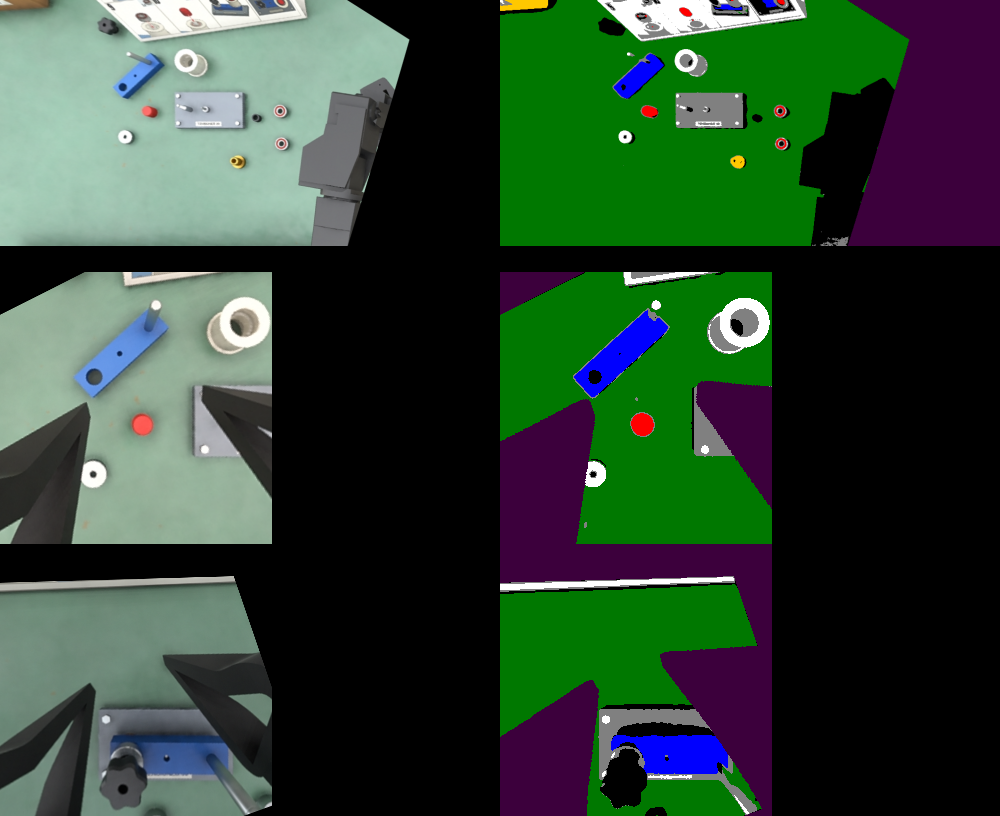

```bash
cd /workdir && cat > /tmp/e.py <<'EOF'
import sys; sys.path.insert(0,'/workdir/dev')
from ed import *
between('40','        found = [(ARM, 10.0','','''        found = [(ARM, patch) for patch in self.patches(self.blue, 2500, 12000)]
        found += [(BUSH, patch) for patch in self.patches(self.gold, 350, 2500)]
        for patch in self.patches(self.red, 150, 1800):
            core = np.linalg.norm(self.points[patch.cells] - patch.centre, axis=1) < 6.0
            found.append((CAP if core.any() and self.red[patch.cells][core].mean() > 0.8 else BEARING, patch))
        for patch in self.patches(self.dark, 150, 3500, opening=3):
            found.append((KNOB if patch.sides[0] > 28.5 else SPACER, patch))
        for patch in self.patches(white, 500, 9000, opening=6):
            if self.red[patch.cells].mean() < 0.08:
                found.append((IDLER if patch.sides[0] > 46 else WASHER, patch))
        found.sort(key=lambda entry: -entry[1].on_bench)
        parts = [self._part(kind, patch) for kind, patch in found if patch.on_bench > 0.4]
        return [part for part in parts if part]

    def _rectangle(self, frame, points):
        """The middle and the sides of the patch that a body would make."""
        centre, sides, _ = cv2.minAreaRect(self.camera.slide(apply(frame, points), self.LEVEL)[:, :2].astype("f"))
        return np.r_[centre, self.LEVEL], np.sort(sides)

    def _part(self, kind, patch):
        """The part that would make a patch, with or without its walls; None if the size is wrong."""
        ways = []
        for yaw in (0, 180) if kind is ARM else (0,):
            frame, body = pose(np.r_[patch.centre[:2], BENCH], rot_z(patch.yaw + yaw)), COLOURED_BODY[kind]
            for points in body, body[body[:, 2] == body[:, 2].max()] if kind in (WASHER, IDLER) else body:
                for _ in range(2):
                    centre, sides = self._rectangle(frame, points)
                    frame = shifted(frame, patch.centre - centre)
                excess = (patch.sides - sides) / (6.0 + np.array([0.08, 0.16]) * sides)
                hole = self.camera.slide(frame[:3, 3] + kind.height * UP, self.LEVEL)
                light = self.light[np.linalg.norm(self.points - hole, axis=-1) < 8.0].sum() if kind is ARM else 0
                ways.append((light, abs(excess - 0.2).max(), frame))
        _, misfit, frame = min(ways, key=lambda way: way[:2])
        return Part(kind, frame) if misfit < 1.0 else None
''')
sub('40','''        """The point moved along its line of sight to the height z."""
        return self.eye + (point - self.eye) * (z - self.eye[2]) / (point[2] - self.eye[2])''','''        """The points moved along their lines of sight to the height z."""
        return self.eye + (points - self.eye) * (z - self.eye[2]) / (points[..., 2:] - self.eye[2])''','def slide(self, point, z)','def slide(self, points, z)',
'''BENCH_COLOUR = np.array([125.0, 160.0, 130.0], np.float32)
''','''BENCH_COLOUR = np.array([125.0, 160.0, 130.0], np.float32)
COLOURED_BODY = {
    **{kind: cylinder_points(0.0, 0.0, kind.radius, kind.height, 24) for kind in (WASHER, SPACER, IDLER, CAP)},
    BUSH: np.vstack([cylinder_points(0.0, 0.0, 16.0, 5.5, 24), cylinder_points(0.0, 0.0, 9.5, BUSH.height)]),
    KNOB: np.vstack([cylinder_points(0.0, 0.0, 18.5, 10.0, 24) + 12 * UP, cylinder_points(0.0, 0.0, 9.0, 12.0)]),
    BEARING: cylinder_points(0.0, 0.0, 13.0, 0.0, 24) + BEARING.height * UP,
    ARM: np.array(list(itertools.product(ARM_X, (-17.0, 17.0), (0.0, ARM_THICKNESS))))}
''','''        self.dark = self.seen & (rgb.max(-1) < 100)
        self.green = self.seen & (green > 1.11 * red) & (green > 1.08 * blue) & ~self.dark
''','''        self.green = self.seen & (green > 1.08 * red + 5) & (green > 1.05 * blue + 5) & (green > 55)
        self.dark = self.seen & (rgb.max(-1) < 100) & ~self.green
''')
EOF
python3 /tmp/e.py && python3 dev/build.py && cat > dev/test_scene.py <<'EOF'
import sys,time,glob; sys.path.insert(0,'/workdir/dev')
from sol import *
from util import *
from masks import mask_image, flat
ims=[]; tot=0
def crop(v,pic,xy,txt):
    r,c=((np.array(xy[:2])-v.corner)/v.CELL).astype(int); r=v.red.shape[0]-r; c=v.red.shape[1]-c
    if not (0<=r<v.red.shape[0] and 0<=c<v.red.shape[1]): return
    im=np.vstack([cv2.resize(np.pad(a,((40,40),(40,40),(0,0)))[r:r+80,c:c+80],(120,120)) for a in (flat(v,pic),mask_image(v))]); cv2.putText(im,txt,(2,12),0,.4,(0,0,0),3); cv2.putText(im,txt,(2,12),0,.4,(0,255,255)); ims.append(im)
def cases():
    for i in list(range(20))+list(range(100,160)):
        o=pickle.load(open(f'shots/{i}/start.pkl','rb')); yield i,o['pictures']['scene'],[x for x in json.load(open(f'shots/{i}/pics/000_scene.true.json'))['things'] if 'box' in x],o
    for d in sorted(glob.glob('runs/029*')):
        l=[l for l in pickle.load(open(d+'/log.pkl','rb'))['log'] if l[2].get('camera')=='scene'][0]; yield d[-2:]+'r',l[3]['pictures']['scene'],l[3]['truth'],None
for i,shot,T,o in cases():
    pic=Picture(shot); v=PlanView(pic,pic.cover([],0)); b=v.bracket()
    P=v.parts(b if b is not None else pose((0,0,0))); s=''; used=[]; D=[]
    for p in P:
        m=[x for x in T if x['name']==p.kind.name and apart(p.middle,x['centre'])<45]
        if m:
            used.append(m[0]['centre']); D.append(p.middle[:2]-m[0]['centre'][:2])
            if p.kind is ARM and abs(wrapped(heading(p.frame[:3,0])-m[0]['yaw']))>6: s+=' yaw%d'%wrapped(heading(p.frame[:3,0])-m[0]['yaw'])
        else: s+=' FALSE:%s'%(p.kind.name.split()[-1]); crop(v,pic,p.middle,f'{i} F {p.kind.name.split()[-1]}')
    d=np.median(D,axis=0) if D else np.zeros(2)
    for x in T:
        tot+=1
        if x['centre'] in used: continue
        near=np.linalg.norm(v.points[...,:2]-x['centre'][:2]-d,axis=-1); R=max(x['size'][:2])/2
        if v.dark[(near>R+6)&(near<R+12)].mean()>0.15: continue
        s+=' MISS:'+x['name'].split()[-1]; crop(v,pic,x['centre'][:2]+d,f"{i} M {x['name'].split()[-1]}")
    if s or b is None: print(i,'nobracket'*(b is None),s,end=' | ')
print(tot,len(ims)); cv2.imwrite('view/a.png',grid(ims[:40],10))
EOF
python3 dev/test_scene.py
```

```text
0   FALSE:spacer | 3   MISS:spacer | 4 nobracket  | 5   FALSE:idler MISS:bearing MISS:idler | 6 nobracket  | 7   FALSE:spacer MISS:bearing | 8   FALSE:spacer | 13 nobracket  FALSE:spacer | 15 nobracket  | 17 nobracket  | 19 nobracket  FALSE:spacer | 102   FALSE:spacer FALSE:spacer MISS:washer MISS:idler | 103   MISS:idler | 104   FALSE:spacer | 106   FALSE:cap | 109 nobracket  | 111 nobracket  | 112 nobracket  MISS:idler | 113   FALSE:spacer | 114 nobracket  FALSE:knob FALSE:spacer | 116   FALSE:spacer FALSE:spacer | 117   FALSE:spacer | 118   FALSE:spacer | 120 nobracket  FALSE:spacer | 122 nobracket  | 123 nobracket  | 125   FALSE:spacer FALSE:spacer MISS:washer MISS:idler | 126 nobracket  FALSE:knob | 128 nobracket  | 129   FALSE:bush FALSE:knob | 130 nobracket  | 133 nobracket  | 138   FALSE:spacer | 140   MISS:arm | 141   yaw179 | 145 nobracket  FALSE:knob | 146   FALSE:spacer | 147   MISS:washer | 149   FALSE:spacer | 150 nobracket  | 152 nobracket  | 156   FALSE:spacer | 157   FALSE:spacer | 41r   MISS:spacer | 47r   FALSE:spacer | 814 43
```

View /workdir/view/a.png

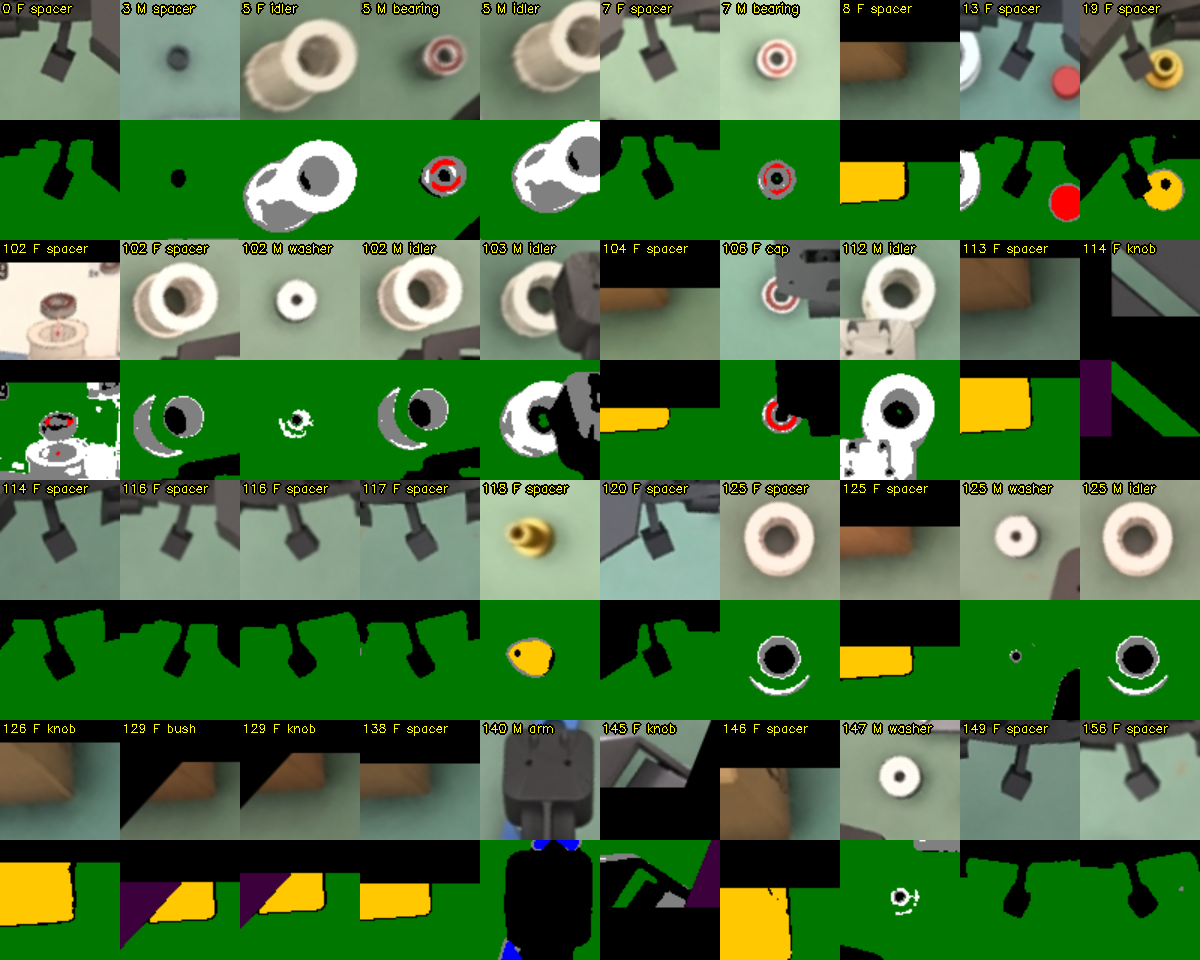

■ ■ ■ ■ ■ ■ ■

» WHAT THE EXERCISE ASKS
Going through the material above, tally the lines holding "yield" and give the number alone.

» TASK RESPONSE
2